Kepala PPATK Kiagus Ahmad Badaruddin menyampaikan fakta  meningkatnya  berbagai kejahatan yang dilakukan oleh perseorangan ataupun korporasi dalam batas wilayah suatu negara  melintasi batas wilayah negara lain. “Kejahatan tersebut antara Iain berupa tindak pidana korupsi, penyuapan penyelundupan barang, penyelundupan tenaga kerja, penyelundupan imigran, perbankan, perdagangan gelap narkotika dan psikotropika, perdagangan wanita dan anak, perdagangan senjata gelap, pencucian, terorisme, dan berbagai kejahatan kerah putih Iainnya,” ujarnya sembari membuka kegiatan diseminasi.

Berkaca pada penelitian Financial Action Task Force (FATF) tahun 2014, Badaruddin menyatakan bahwa rendahnya informasi pemilik manfaat yang akurat dan benar kerap kali dimanfaatkan pelaku tindak pidana untuk menyembunyikan identitas pelaku, menyamarkan tujuan pembukaan rekening korporasi yang akan dijadikan media pencucian uang, dan menyembunyikan tujuan penggunaan harta kekayaan dari korporasi yang diduga dari tindak pidana.

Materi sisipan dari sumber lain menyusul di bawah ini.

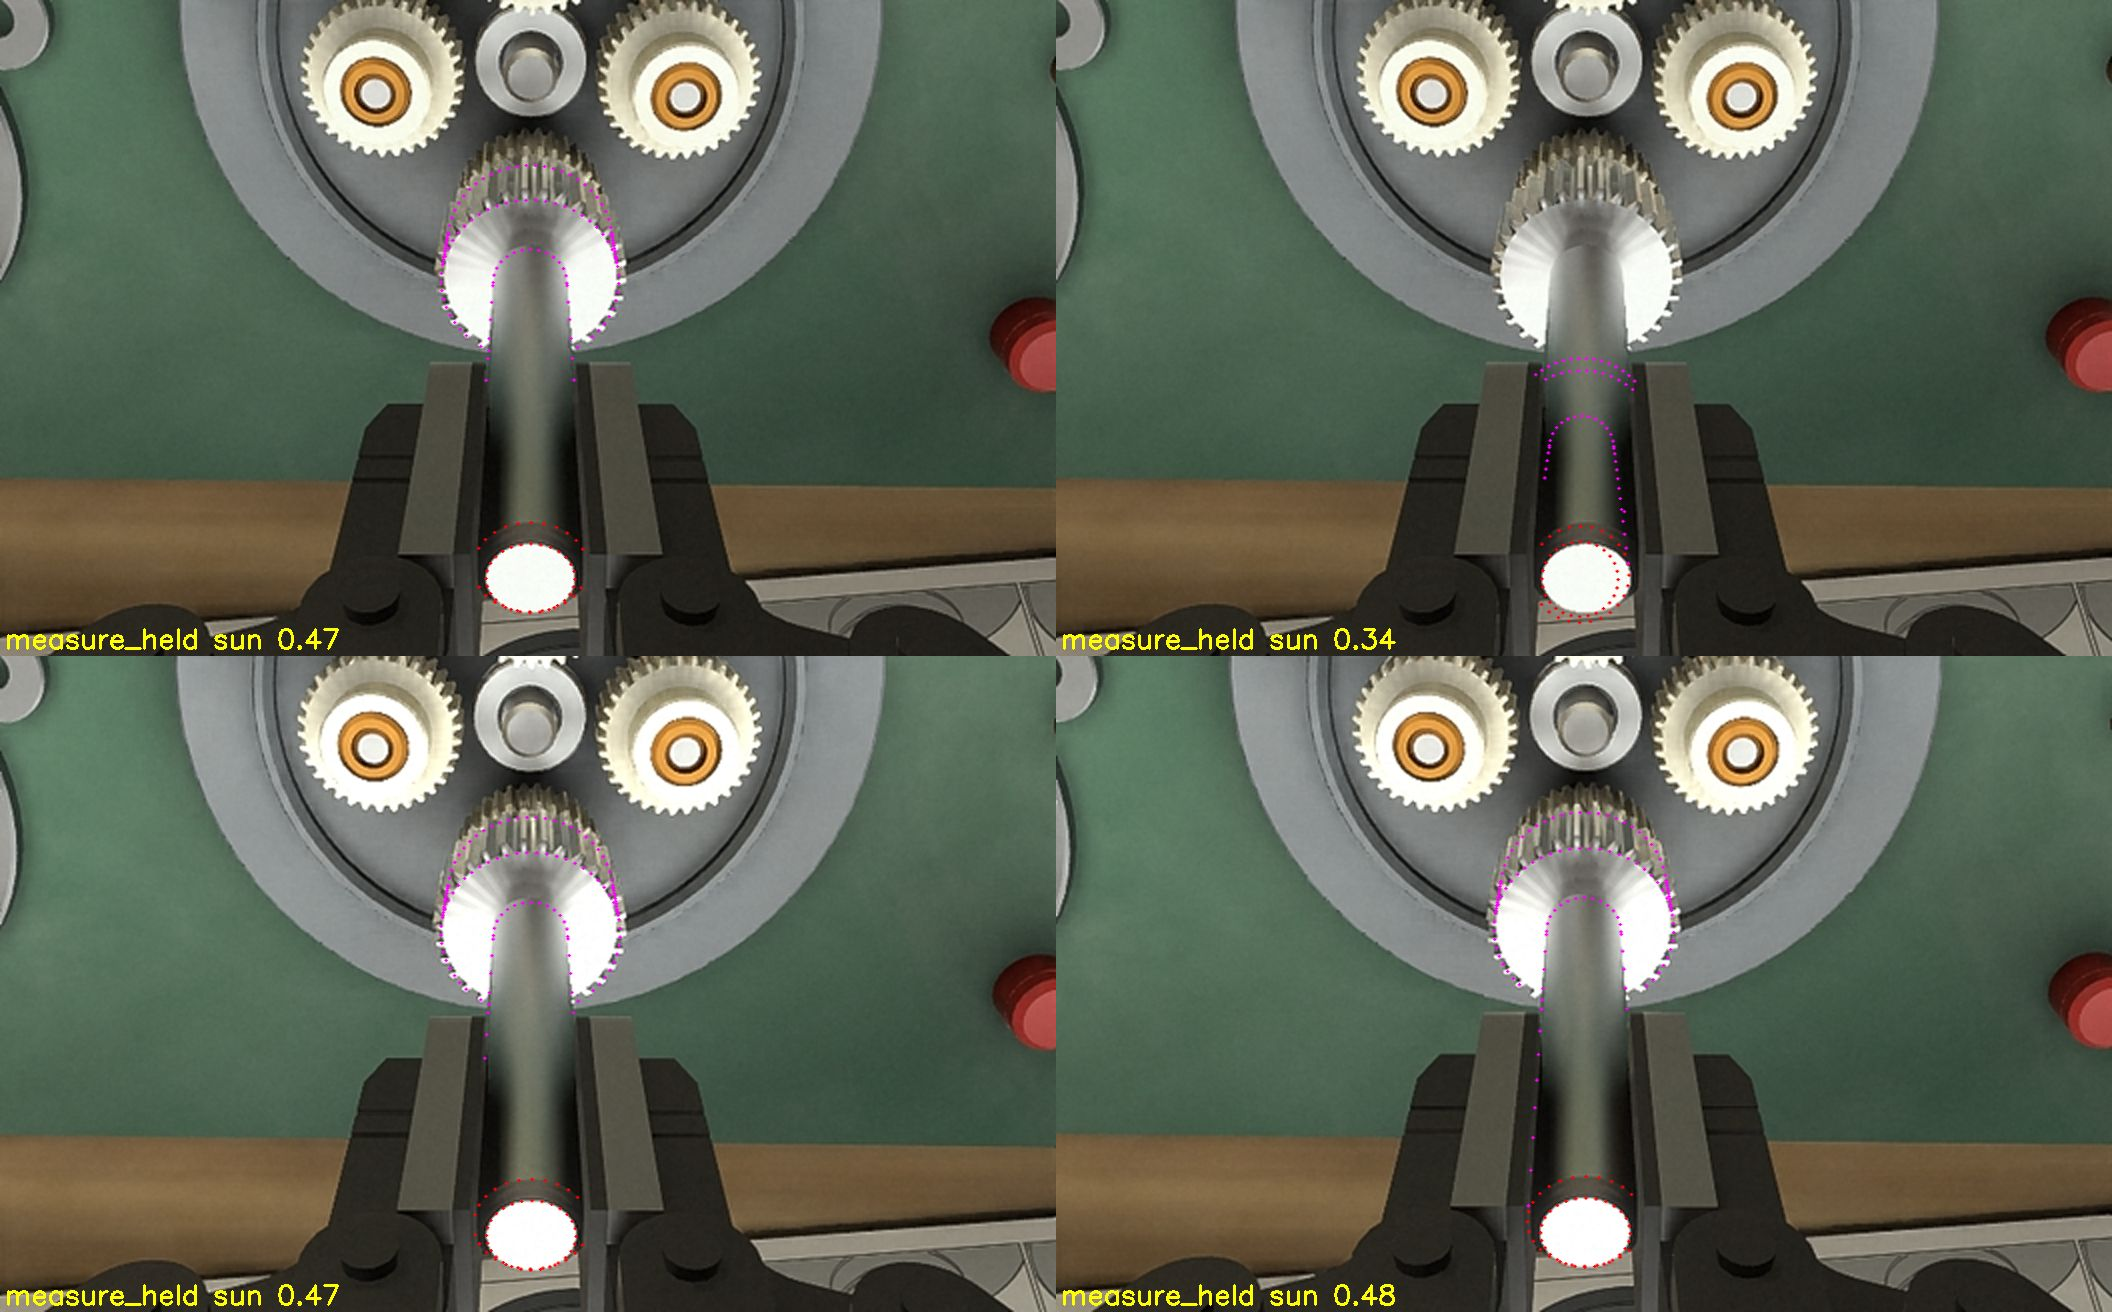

Hal senada juga disampaikan oleh Yunus Husein bahwa Pemerintah belum optimal dalam menerapkan pajak kepada para korporasi sehingga selalu menjadi “corporate vechicle” dalam pencucian uang. Sedangkan Cahyo dalam panelisnya menyampaikan secara rinci terkait BO dalam korporasi yang dimana Pemilik manfaat dari korporasi, menurut Perpres ini, merupakan orang perseorangan yang memenuhi kriteria memiliki saham lebih dari 25 persen pada perseroan terbatas sebagaimana tercantum dalam anggaran dasar, memiliki hak suara lebih dari 25 persen pada perseoran terbatas sebagaimana tercantum dalam anggaran dasar.

“Selain itu, menerima keuntungan atau laba lebih dari 25 persen dari keuntungan atau laba yang diperoleh perseroan terbatas per tahun, memiliki kewenangan untuk mengangkat, menggantikan, atau memberhentikan anggota direksi dan anggota komisaris, memiliki kewenangan atau kekuasaan untuk mempengaruhi atau mengendalikan perseroan terbatas tanpa harus mendapat otorisasi dari pihak manapun, menerima manfaat dari perseroan terbatas, dan atau merupakan pemilik sebenarnya dari dana atas kepemilikan saham perseroan terbatas,” tambah Cahyo.

Heni Nugraheni juga menegaskan hal tersebut dalam presentasinya sehingga dia harapkan agar para peserta yang secara umum terdiri dari perkumpulan korporasi, koperasi, persekutuan komanditer, persekutuan firma dapat mematuhi hal tersebut. “Saya harapkan kepada para korporasi wajib menyampaikan informasi yang benar mengenai pemilik manfaat kepada instansi berwenang yang diserta dengan surat pernyataan korporasi mengenai kebenaran informasi,” jelas Heni.

Wakil Kepala PPATK Dian Ediana Rae, SH., LLM yang menutup acara diseminasi mengatakan melalui Perpres tersebut aparat penegak hukum bisa mempersempit celah kejahatan pencucian uang demi memperkuat sistem transparansi di Indonesia. “Kalau korupsi dibiarkan akan merusak seluruh sistem di suatu negara. Tentunya komitmen kita di G20 dalam transparansi harus diperkuat,” kata Dian.